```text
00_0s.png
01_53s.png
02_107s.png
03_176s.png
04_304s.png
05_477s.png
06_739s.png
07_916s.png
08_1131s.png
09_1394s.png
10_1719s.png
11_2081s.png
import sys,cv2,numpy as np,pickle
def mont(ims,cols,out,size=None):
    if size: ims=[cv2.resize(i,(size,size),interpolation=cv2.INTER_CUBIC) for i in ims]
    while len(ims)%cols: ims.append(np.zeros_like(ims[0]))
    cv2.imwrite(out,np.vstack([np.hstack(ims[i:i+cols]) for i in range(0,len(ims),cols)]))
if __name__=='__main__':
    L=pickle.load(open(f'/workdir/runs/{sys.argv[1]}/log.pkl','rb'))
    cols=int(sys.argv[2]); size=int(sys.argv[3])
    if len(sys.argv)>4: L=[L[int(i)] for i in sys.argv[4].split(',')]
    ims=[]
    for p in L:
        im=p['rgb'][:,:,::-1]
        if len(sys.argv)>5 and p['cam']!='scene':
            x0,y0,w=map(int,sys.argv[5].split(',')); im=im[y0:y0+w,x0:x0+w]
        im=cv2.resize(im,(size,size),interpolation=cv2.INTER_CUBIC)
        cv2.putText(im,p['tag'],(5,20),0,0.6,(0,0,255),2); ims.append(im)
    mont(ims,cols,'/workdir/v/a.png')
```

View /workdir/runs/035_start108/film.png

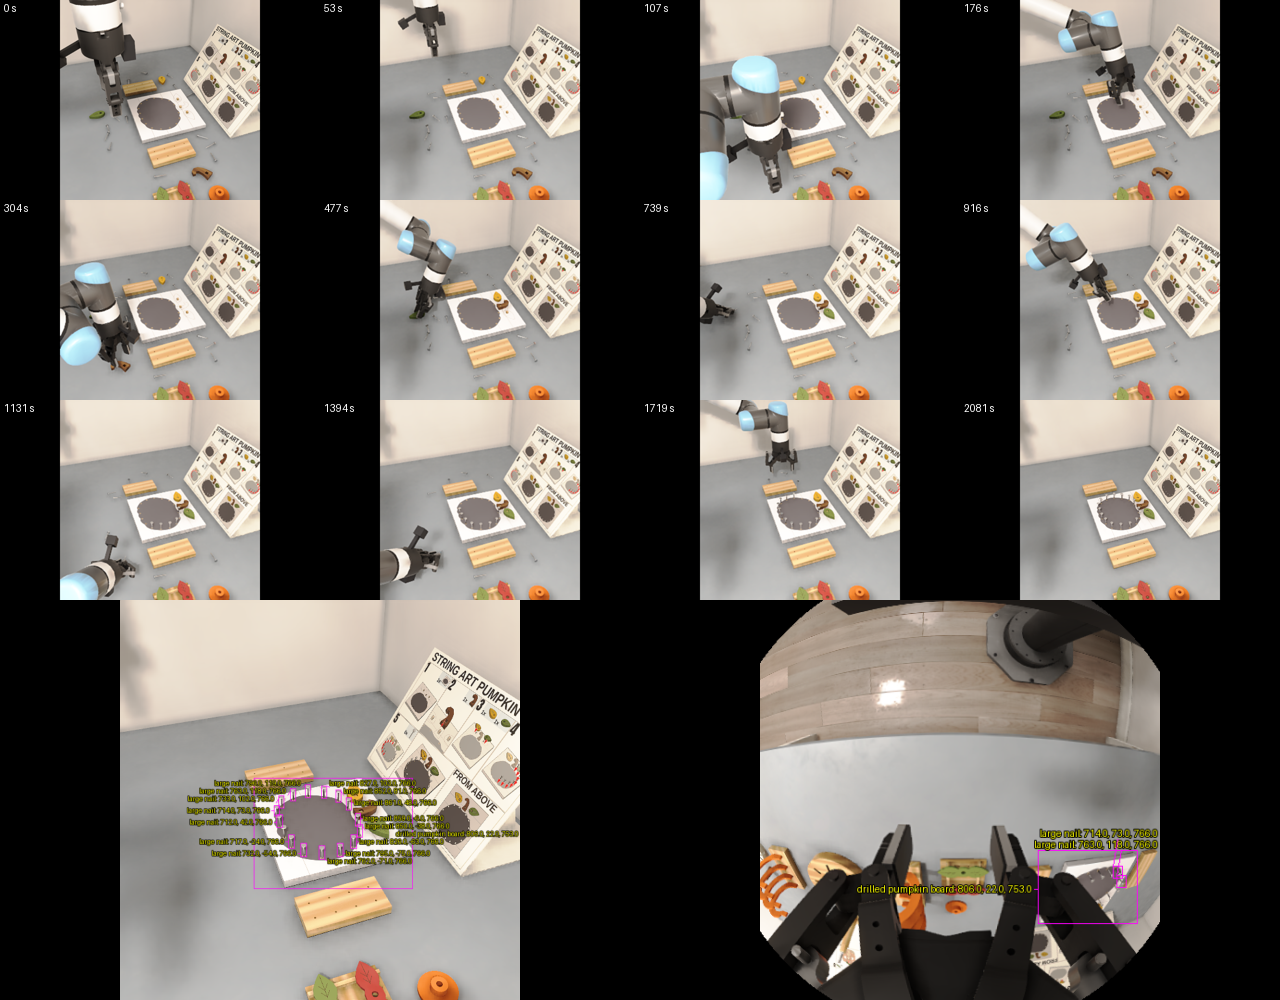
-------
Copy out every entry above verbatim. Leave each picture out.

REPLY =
```text
00_0s.png
01_53s.png
02_107s.png
03_176s.png
04_304s.png
05_477s.png
06_739s.png
07_916s.png
08_1131s.png
09_1394s.png
10_1719s.png
11_2081s.png
import sys,cv2,numpy as np,pickle
def mont(ims,cols,out,size=None):
    if size: ims=[cv2.resize(i,(size,size),interpolation=cv2.INTER_CUBIC) for i in ims]
    while len(ims)%cols: ims.append(np.zeros_like(ims[0]))
    cv2.imwrite(out,np.vstack([np.hstack(ims[i:i+cols]) for i in range(0,len(ims),cols)]))
if __name__=='__main__':
    L=pickle.load(open(f'/workdir/runs/{sys.argv[1]}/log.pkl','rb'))
    cols=int(sys.argv[2]); size=int(sys.argv[3])
    if len(sys.argv)>4: L=[L[int(i)] for i in sys.argv[4].split(',')]
    ims=[]
    for p in L:
        im=p['rgb'][:,:,::-1]
        if len(sys.argv)>5 and p['cam']!='scene':
            x0,y0,w=map(int,sys.argv[5].split(',')); im=im[y0:y0+w,x0:x0+w]
        im=cv2.resize(im,(size,size),interpolation=cv2.INTER_CUBIC)
        cv2.putText(im,p['tag'],(5,20),0,0.6,(0,0,255),2); ims.append(im)
    mont(ims,cols,'/workdir/v/a.png')
```

View /workdir/runs/035_start108/film.png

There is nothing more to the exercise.